MOSCOW, August 1 (RAPSI) - Five defendants in the so-called GTA Gang case charged with robberies and murders were found guilty on Wednesday, the Moscow Regional Court’s spokesperson Natalya Osipova told RAPSI.

According to Osipova, pronouncement of a verdict may last several days.

In May, a prosecutor asked the court to sentence the defendants to prison terms ranging from 25 years to life and fine four of them 700,000 – 900,000 rubles ($11,200 – $14,400).

On August 1, 2016, nine defendants pleaded partially guilty to the charges. According to investigators, in March 2012, Ibaydullo Suyhanov organized a gang in the Moscow Region. The gang consisted of at least 15 people from Central Asian countries.

Allegedly, the gang members were behaving without raising anyone’s suspicions. They worked as taxi drivers, construction workers, guards, many of them had families.

Prosecutors claim that from 2012 to 2014 the gang committed 15 robberies resulted in the murder of 17 people and attempted murder of another two. Moreover, the gang members were allegedly behind numerous attacks against automobile drivers. The criminals were installing handmade spikes on the roads causing drivers to stop and murdered victims for their possessions afterward, according to prosecutors.

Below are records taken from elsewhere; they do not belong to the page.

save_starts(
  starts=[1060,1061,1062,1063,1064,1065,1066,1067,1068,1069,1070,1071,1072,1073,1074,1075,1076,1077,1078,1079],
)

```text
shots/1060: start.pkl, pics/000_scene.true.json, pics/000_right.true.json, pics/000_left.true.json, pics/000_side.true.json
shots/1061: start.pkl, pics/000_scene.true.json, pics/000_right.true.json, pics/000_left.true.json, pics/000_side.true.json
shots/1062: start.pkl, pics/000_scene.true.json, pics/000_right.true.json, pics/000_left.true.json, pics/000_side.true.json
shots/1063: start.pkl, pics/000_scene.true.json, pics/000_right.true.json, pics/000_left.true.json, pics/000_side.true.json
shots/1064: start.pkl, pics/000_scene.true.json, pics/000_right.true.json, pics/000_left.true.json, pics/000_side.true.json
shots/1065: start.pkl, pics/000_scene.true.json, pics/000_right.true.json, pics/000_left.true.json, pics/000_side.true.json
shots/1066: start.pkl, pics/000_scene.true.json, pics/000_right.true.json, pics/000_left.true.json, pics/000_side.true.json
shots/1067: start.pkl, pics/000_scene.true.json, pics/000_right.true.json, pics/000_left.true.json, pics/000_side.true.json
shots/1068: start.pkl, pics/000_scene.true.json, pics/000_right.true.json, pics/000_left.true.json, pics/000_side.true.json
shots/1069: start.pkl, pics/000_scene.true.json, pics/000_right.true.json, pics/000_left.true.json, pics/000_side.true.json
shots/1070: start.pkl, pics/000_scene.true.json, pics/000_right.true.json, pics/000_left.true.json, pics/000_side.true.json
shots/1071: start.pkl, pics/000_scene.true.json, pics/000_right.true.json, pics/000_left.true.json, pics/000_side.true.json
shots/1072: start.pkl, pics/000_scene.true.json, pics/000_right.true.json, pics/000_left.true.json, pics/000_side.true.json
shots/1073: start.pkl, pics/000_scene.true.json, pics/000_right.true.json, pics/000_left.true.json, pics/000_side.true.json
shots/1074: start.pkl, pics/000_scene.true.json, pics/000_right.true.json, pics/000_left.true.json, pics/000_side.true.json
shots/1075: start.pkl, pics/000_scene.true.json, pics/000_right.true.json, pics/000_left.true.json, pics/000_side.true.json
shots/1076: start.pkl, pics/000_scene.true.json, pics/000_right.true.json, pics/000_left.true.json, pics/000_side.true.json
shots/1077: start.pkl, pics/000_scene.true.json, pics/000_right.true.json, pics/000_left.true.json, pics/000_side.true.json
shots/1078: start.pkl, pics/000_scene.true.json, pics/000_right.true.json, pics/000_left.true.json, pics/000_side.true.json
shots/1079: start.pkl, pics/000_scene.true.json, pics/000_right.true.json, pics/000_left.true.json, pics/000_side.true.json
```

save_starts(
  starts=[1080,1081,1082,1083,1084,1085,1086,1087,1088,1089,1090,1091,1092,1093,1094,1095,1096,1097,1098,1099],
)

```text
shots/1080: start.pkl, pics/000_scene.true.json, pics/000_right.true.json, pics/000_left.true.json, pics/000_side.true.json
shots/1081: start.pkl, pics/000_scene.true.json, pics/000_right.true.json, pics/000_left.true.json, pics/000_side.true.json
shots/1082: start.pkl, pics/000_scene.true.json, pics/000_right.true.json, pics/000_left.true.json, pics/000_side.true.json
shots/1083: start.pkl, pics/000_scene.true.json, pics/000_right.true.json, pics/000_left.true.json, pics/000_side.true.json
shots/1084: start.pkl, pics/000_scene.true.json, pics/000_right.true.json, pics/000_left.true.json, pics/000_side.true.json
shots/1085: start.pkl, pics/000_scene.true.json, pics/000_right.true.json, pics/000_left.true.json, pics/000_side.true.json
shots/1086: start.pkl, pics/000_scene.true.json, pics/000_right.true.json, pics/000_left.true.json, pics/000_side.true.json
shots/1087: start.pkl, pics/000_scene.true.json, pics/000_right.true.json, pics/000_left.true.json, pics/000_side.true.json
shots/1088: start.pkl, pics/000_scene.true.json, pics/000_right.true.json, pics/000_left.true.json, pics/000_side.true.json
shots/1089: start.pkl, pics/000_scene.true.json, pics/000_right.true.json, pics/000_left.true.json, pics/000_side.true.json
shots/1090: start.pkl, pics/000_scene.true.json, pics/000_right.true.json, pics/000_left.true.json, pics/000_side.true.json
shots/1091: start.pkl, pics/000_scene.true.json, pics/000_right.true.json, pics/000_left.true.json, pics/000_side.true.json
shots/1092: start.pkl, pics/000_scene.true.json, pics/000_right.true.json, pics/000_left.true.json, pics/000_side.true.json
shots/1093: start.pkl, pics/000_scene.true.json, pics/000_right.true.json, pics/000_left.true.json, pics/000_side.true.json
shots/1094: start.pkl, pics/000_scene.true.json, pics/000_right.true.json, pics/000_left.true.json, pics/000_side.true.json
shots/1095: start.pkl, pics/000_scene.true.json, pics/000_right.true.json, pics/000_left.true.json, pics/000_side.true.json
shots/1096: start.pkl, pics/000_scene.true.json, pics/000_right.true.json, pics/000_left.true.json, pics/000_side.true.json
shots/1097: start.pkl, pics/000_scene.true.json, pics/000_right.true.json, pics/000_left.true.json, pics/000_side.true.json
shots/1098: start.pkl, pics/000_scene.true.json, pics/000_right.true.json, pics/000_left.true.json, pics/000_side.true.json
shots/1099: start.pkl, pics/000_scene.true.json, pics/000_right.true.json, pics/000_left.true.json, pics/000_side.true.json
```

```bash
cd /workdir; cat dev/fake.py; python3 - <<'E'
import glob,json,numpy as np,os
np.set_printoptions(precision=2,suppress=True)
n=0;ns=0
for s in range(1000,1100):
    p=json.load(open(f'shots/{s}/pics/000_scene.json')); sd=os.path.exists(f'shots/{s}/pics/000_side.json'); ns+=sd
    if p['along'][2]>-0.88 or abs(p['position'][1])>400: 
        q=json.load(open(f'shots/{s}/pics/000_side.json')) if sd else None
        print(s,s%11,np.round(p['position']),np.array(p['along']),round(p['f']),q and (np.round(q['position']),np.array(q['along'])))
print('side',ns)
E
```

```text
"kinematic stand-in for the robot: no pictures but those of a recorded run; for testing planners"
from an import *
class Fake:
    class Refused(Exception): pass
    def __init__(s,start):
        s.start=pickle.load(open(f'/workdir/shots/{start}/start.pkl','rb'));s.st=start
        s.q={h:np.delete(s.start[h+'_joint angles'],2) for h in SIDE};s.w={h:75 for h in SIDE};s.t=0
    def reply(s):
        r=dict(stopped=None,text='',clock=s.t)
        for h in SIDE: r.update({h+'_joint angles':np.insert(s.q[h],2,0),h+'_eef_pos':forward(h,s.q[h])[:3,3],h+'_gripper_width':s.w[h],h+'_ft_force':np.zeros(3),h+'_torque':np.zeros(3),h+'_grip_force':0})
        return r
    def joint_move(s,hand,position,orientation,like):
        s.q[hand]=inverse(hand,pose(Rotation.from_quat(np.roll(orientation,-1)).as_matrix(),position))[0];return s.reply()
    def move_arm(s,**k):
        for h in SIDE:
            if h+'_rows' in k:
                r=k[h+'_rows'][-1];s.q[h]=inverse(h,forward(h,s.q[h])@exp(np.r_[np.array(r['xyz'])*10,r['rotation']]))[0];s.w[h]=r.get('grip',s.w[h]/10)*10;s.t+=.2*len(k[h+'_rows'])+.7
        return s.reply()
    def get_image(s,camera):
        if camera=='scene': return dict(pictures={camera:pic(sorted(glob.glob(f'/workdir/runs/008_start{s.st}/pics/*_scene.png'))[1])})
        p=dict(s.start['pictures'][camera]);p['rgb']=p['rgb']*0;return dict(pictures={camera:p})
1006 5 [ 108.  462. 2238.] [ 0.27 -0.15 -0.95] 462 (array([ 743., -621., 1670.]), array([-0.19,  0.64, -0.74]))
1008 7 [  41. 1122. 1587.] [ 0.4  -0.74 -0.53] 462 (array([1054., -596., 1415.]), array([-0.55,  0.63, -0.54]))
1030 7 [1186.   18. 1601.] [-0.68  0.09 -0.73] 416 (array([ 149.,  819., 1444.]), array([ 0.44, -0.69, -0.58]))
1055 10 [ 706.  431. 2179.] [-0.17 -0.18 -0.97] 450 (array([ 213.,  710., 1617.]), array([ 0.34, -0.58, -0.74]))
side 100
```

The gang leader was killed in an armed stand-off with the police. Five other members of the gang left Russia and were put on the international wanted list.

The trial was marked by shooting that occurred in August 2017 in the building of the Moscow Regional Court. Two guards were accompanying five handcuffed defendants when one of them attacked a guard and tried to strangle the victim while others managed to obtain weapons. On the third floor of the courtroom defendants encountered officers of the National Guard. Three defendants were killed in the shooting, two were gravely injured and hospitalized. One of the officers was shot in a shoulder and guards received multiple traumas, according to investigation.

Russian media called the perpetrators of murders in the Moscow Region and M-4 Don highway a GTA gang as a reference to the popular videogame.